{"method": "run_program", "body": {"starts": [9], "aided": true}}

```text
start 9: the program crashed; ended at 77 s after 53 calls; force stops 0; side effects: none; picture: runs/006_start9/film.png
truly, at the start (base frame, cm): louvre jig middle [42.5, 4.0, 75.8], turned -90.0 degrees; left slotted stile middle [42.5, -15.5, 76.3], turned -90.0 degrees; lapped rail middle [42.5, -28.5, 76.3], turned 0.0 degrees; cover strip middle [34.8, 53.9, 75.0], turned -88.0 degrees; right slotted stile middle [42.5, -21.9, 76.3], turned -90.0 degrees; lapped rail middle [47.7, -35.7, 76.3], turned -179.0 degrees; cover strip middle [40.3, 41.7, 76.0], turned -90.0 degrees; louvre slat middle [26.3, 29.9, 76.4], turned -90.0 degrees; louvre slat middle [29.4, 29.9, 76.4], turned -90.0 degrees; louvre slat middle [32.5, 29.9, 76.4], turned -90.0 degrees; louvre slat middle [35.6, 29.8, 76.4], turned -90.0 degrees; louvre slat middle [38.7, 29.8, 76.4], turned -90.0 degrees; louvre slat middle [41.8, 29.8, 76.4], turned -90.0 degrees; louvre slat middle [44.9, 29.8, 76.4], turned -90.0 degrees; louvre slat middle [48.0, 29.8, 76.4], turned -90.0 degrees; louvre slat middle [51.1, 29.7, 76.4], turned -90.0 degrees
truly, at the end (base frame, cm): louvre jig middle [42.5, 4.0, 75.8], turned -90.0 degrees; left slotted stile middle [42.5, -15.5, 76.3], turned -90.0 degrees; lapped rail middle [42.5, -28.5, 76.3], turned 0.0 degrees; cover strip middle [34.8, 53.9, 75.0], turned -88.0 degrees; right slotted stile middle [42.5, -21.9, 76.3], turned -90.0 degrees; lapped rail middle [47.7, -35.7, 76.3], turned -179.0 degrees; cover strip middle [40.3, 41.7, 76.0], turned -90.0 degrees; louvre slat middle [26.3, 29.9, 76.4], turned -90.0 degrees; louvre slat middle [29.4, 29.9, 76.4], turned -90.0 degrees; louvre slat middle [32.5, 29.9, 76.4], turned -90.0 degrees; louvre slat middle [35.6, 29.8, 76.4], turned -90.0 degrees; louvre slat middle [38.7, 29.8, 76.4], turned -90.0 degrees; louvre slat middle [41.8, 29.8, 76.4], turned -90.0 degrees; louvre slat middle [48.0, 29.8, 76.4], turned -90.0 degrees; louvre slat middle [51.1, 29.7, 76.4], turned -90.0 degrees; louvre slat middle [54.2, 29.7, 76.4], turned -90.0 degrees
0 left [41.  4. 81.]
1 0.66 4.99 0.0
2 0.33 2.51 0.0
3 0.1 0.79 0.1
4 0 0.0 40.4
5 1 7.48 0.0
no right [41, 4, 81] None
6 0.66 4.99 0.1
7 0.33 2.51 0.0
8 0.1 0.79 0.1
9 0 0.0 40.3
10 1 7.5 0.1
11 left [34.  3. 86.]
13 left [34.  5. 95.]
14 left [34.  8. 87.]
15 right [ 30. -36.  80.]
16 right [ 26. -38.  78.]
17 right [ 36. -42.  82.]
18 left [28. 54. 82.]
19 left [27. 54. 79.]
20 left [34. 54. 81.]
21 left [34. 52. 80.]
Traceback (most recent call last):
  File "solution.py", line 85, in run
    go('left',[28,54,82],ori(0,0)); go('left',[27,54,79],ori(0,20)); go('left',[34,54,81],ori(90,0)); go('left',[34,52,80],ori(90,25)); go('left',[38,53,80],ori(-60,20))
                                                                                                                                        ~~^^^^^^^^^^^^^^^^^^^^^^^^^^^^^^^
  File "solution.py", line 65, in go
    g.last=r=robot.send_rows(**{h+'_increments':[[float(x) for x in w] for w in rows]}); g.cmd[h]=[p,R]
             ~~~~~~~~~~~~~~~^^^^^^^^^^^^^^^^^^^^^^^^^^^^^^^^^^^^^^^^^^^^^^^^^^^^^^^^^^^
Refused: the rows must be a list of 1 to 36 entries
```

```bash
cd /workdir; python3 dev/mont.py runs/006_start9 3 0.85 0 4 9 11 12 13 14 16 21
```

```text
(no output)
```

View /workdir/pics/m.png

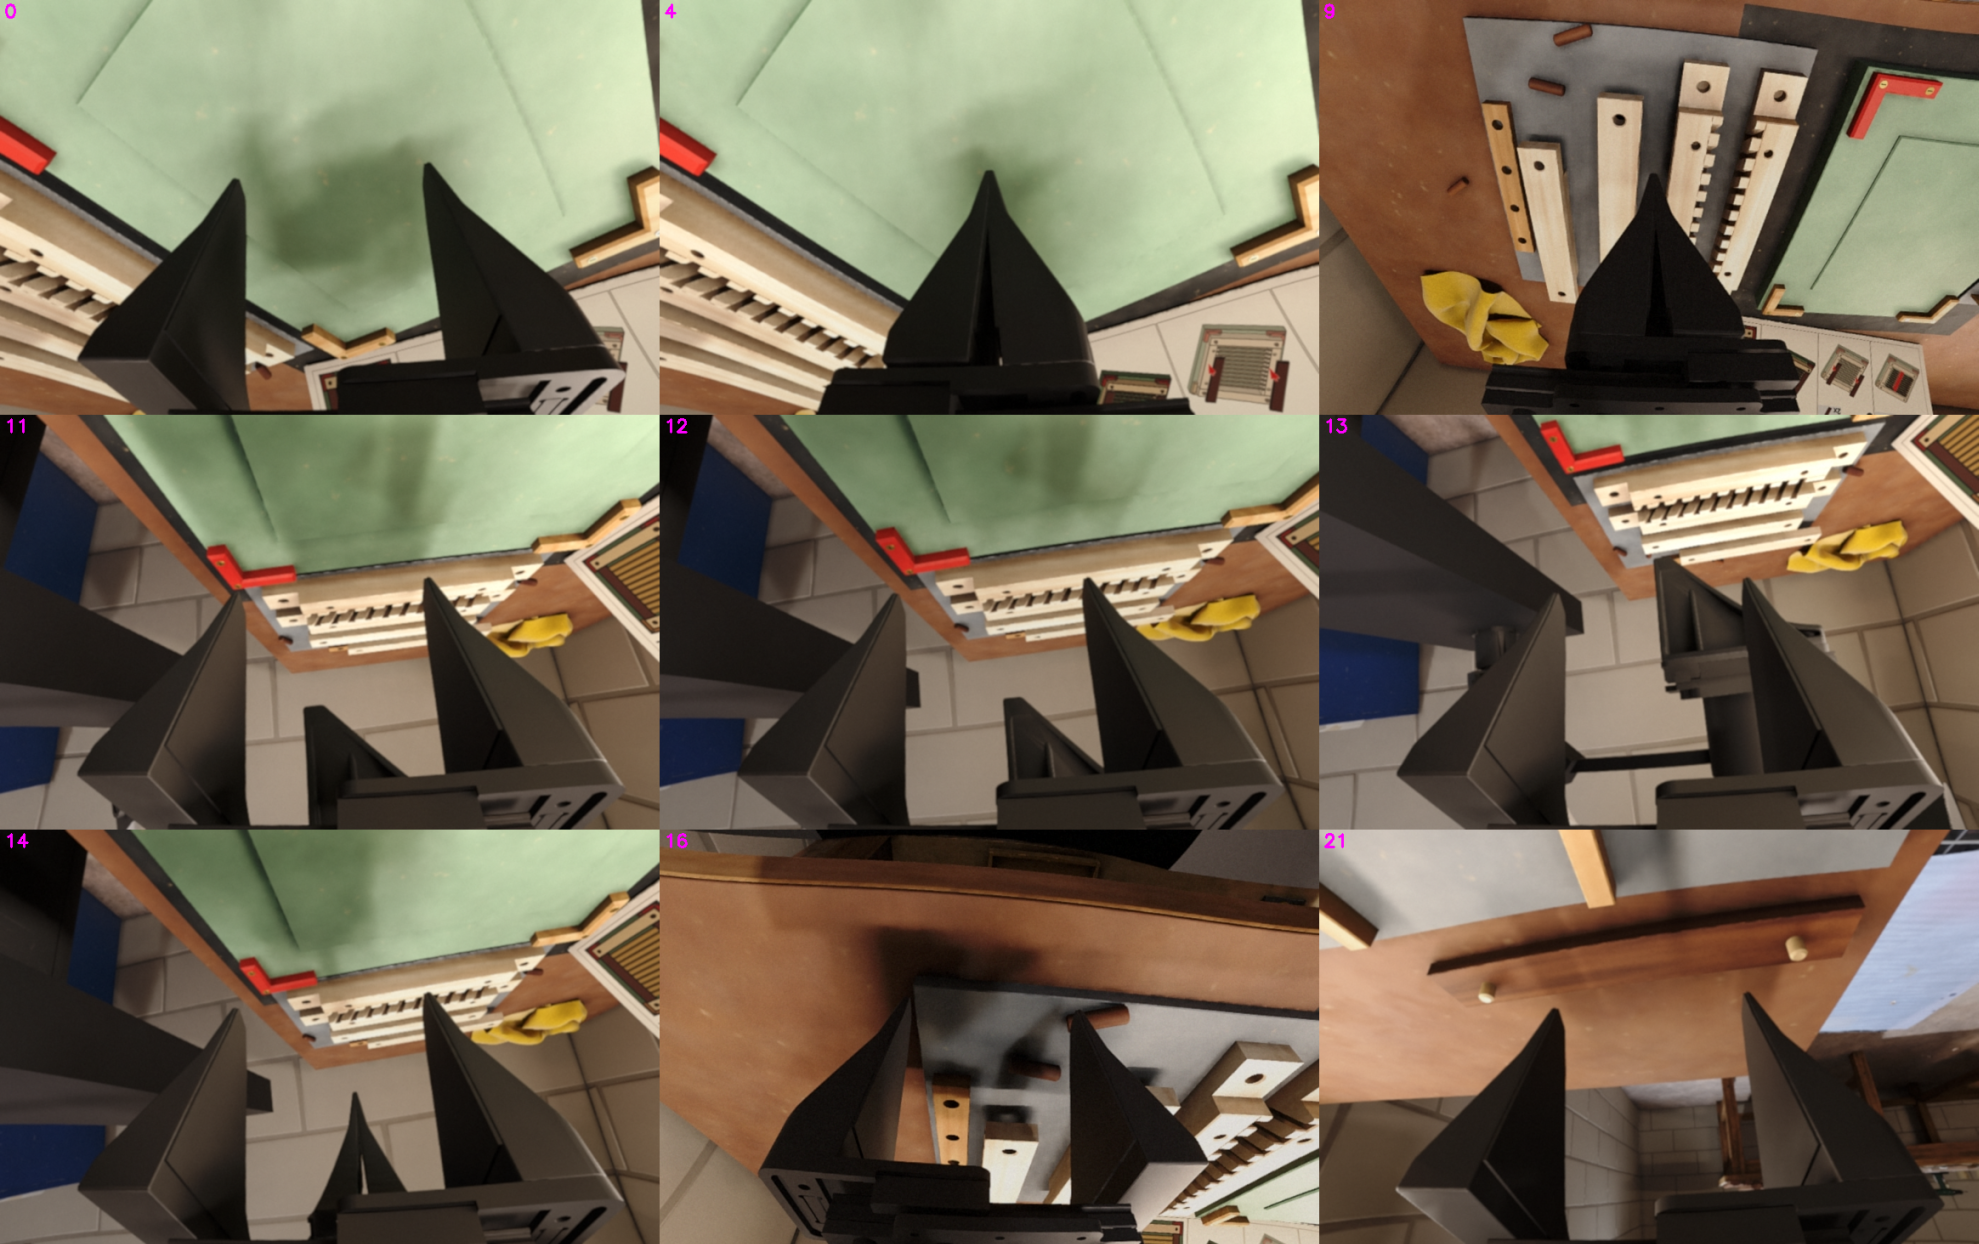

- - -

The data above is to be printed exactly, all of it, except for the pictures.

{"method": "run_program", "body": {"starts": [9], "aided": true}}

```text
start 9: the program crashed; ended at 77 s after 53 calls; force stops 0; side effects: none; picture: runs/006_start9/film.png
truly, at the start (base frame, cm): louvre jig middle [42.5, 4.0, 75.8], turned -90.0 degrees; left slotted stile middle [42.5, -15.5, 76.3], turned -90.0 degrees; lapped rail middle [42.5, -28.5, 76.3], turned 0.0 degrees; cover strip middle [34.8, 53.9, 75.0], turned -88.0 degrees; right slotted stile middle [42.5, -21.9, 76.3], turned -90.0 degrees; lapped rail middle [47.7, -35.7, 76.3], turned -179.0 degrees; cover strip middle [40.3, 41.7, 76.0], turned -90.0 degrees; louvre slat middle [26.3, 29.9, 76.4], turned -90.0 degrees; louvre slat middle [29.4, 29.9, 76.4], turned -90.0 degrees; louvre slat middle [32.5, 29.9, 76.4], turned -90.0 degrees; louvre slat middle [35.6, 29.8, 76.4], turned -90.0 degrees; louvre slat middle [38.7, 29.8, 76.4], turned -90.0 degrees; louvre slat middle [41.8, 29.8, 76.4], turned -90.0 degrees; louvre slat middle [44.9, 29.8, 76.4], turned -90.0 degrees; louvre slat middle [48.0, 29.8, 76.4], turned -90.0 degrees; louvre slat middle [51.1, 29.7, 76.4], turned -90.0 degrees
truly, at the end (base frame, cm): louvre jig middle [42.5, 4.0, 75.8], turned -90.0 degrees; left slotted stile middle [42.5, -15.5, 76.3], turned -90.0 degrees; lapped rail middle [42.5, -28.5, 76.3], turned 0.0 degrees; cover strip middle [34.8, 53.9, 75.0], turned -88.0 degrees; right slotted stile middle [42.5, -21.9, 76.3], turned -90.0 degrees; lapped rail middle [47.7, -35.7, 76.3], turned -179.0 degrees; cover strip middle [40.3, 41.7, 76.0], turned -90.0 degrees; louvre slat middle [26.3, 29.9, 76.4], turned -90.0 degrees; louvre slat middle [29.4, 29.9, 76.4], turned -90.0 degrees; louvre slat middle [32.5, 29.9, 76.4], turned -90.0 degrees; louvre slat middle [35.6, 29.8, 76.4], turned -90.0 degrees; louvre slat middle [38.7, 29.8, 76.4], turned -90.0 degrees; louvre slat middle [41.8, 29.8, 76.4], turned -90.0 degrees; louvre slat middle [48.0, 29.8, 76.4], turned -90.0 degrees; louvre slat middle [51.1, 29.7, 76.4], turned -90.0 degrees; louvre slat middle [54.2, 29.7, 76.4], turned -90.0 degrees
0 left [41.  4. 81.]
1 0.66 4.99 0.0
2 0.33 2.51 0.0
3 0.1 0.79 0.1
4 0 0.0 40.4
5 1 7.48 0.0
no right [41, 4, 81] None
6 0.66 4.99 0.1
7 0.33 2.51 0.0
8 0.1 0.79 0.1
9 0 0.0 40.3
10 1 7.5 0.1
11 left [34.  3. 86.]
13 left [34.  5. 95.]
14 left [34.  8. 87.]
15 right [ 30. -36.  80.]
16 right [ 26. -38.  78.]
17 right [ 36. -42.  82.]
18 left [28. 54. 82.]
19 left [27. 54. 79.]
20 left [34. 54. 81.]
21 left [34. 52. 80.]
Traceback (most recent call last):
  File "solution.py", line 85, in run
    go('left',[28,54,82],ori(0,0)); go('left',[27,54,79],ori(0,20)); go('left',[34,54,81],ori(90,0)); go('left',[34,52,80],ori(90,25)); go('left',[38,53,80],ori(-60,20))
                                                                                                                                        ~~^^^^^^^^^^^^^^^^^^^^^^^^^^^^^^^
  File "solution.py", line 65, in go
    g.last=r=robot.send_rows(**{h+'_increments':[[float(x) for x in w] for w in rows]}); g.cmd[h]=[p,R]
             ~~~~~~~~~~~~~~~^^^^^^^^^^^^^^^^^^^^^^^^^^^^^^^^^^^^^^^^^^^^^^^^^^^^^^^^^^^
Refused: the rows must be a list of 1 to 36 entries
```

```bash
cd /workdir; python3 dev/mont.py runs/006_start9 3 0.85 0 4 9 11 12 13 14 16 21
```

```text
(no output)
```

View /workdir/pics/m.png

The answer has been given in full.